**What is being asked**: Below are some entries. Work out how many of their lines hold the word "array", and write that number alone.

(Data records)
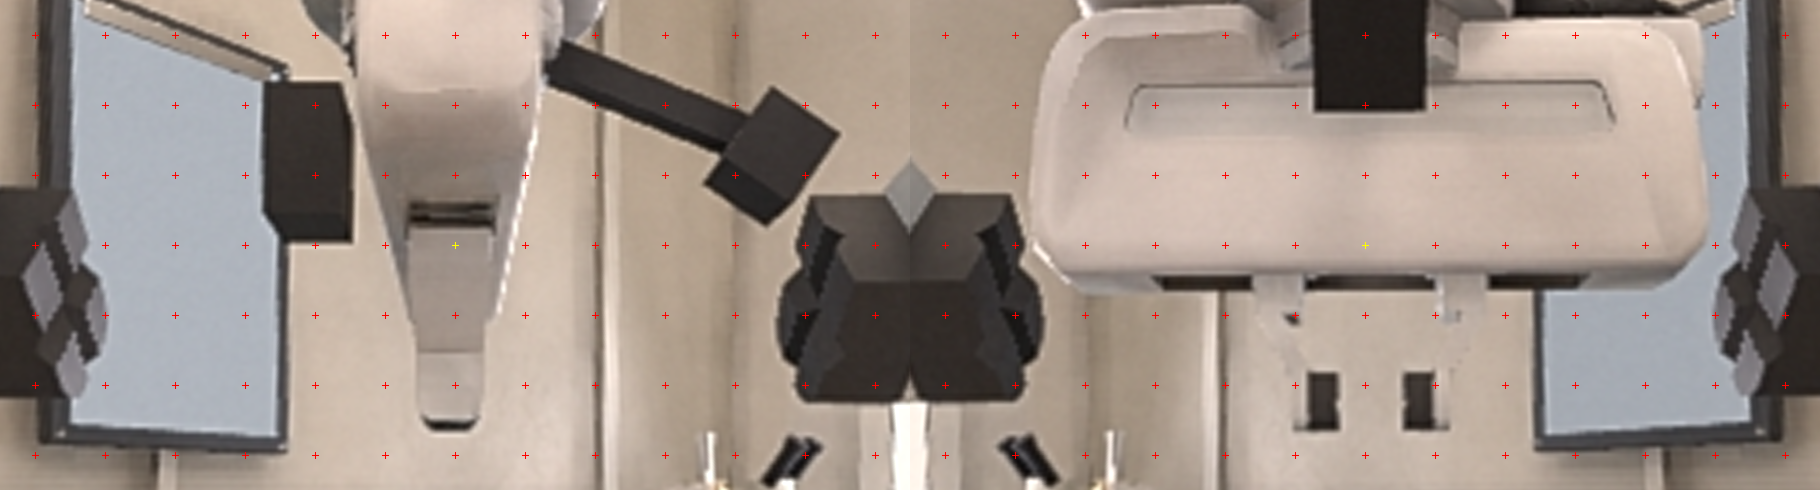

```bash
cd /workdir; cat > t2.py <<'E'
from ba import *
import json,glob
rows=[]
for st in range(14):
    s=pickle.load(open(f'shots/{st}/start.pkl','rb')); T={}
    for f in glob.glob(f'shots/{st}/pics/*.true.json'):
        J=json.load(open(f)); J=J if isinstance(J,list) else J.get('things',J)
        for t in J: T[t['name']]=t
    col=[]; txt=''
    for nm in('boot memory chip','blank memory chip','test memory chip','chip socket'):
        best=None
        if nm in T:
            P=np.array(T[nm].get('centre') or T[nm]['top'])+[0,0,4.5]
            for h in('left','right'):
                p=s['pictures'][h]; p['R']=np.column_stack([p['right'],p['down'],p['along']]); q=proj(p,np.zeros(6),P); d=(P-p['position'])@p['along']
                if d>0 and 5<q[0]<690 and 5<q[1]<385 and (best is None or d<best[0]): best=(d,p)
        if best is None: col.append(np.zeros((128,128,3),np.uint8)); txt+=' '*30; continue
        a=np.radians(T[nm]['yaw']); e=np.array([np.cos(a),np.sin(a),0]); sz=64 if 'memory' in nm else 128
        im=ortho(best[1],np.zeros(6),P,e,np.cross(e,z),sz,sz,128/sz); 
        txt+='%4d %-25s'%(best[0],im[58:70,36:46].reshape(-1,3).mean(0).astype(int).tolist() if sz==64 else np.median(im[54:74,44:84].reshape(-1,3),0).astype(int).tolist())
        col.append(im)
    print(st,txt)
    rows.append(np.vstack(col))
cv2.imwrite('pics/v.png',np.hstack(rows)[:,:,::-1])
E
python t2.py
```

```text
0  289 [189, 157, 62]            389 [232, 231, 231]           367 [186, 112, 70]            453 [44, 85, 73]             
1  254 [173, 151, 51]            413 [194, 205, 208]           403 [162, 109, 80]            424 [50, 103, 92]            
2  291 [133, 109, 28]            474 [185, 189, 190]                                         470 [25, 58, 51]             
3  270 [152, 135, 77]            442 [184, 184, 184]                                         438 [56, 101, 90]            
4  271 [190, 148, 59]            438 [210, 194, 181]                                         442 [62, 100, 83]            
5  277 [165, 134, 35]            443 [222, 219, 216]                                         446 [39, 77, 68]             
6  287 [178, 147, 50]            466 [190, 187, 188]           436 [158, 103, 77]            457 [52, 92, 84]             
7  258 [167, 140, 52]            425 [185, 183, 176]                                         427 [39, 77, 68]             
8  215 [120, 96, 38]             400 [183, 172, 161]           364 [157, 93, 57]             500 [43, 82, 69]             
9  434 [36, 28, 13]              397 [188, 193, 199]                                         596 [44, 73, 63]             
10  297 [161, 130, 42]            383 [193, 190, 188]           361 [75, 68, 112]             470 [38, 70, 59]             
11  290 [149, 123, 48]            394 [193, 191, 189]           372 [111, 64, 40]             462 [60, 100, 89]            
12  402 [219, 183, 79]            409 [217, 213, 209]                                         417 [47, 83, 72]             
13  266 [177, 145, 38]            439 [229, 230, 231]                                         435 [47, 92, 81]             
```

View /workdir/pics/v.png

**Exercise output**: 2